(BBC) A United Nations report has warned that the Caribbean’s tourism industry is facing a potentially disastrous threat.
The report presented at the just-ended annual international climate change conference which, ironically took in the Mexican resort Cancun, warned that climate change could devastate the region’s vital tourism industry.
It claims that a sea-level rise of one metre could result in the destruction or at least severe damage to many of the multi-million dollar tourist resorts that dot Caribbean coastlines.
Furthermore the document says, coastal erosion could result in the loss of over 20 of the region’s airports – several of which straddle beaches.
Additional land loss is projected around the seaports thereby affecting cruise ship berthing facilities and container cargo storage operations at most of the region’s ports.
The report was commissioned by the United Nations Development Programme, the UK’s Department for International Development and the Organisation of Eastern Caribbean States.
It was produced by the Barbados-based Caribsave, a partnership between the Caribbean Community Climate Change Centre and the University of Oxford.
According to the report, airports, power plants, roads and agricultural land in low-lying areas, as well as prime tourist destinations throughout the area will be all be lost or severely damaged, with dire implications for national economies and for the welfare of the islands’ populations.
Changing times – and tides
Sea levels rise in association with global warming because warming water expands in volume, and melting ice from land-based ice sheets and glaciers adds to the rise.
The UN document’s calculations indicate that with a two-metre sea-level rise, there would be “at least 233 multi-million dollar tourism resorts lost” plus damage or loss of nine power plants, 31 airports, and 710km of roads”.
However, it notes that when a more sophisticated analysis was done on the impacts of erosion caused by rising seas, it was found that the damage leapt upwards, as one metre of sea level rise on low-lying coasts gives between 50 and 100 metres of erosion.
A one-metre rise with erosion factored in would result in “at least 307 multi-million dollar tourism resorts damaged or lost,” the report says.
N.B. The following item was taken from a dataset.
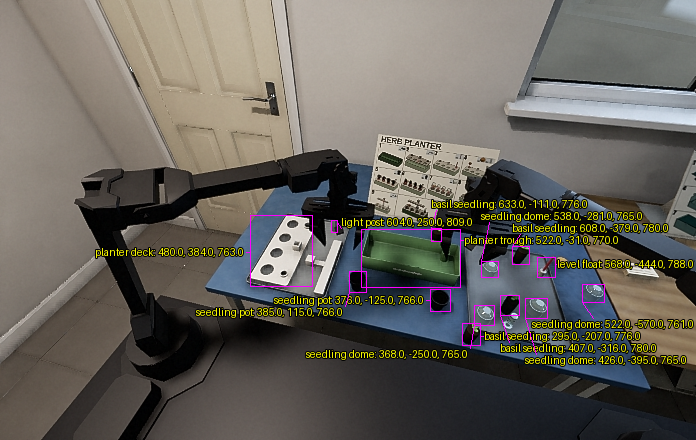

The report suggests that, just for the 15 mainly English-speaking Caribbean nations which make up the Caricom (Caribbean Community) regional grouping, the cost of the damage and necessary rebuilding caused by sea-level rise could by 2080 have reached a staggering $187bn (£120bn).
Detailed study
The study led by Dr Murray Simpson, a senior research associate at Oxford University’s Centre for the Environment, is thought to be the most detailed study every made of the potential impacts across a whole region from rising seas.
Its findings have already been presented at an Oxford conference to representatives of the Association of Small Island States (Aosis), the grouping of 43 island nations who feel themselves to be acutely at risk from climate change.
The UK’s Independent newspaper, in an article on the report writes: “The findings cause alarm, and have helped to prompt a demand at the Cancun conference from the Aosis nations for a giant new insurance scheme, funded by developed countries, which would pay compensation for catastrophic loss to small states caused by sea-level rise and extreme climate-related events.”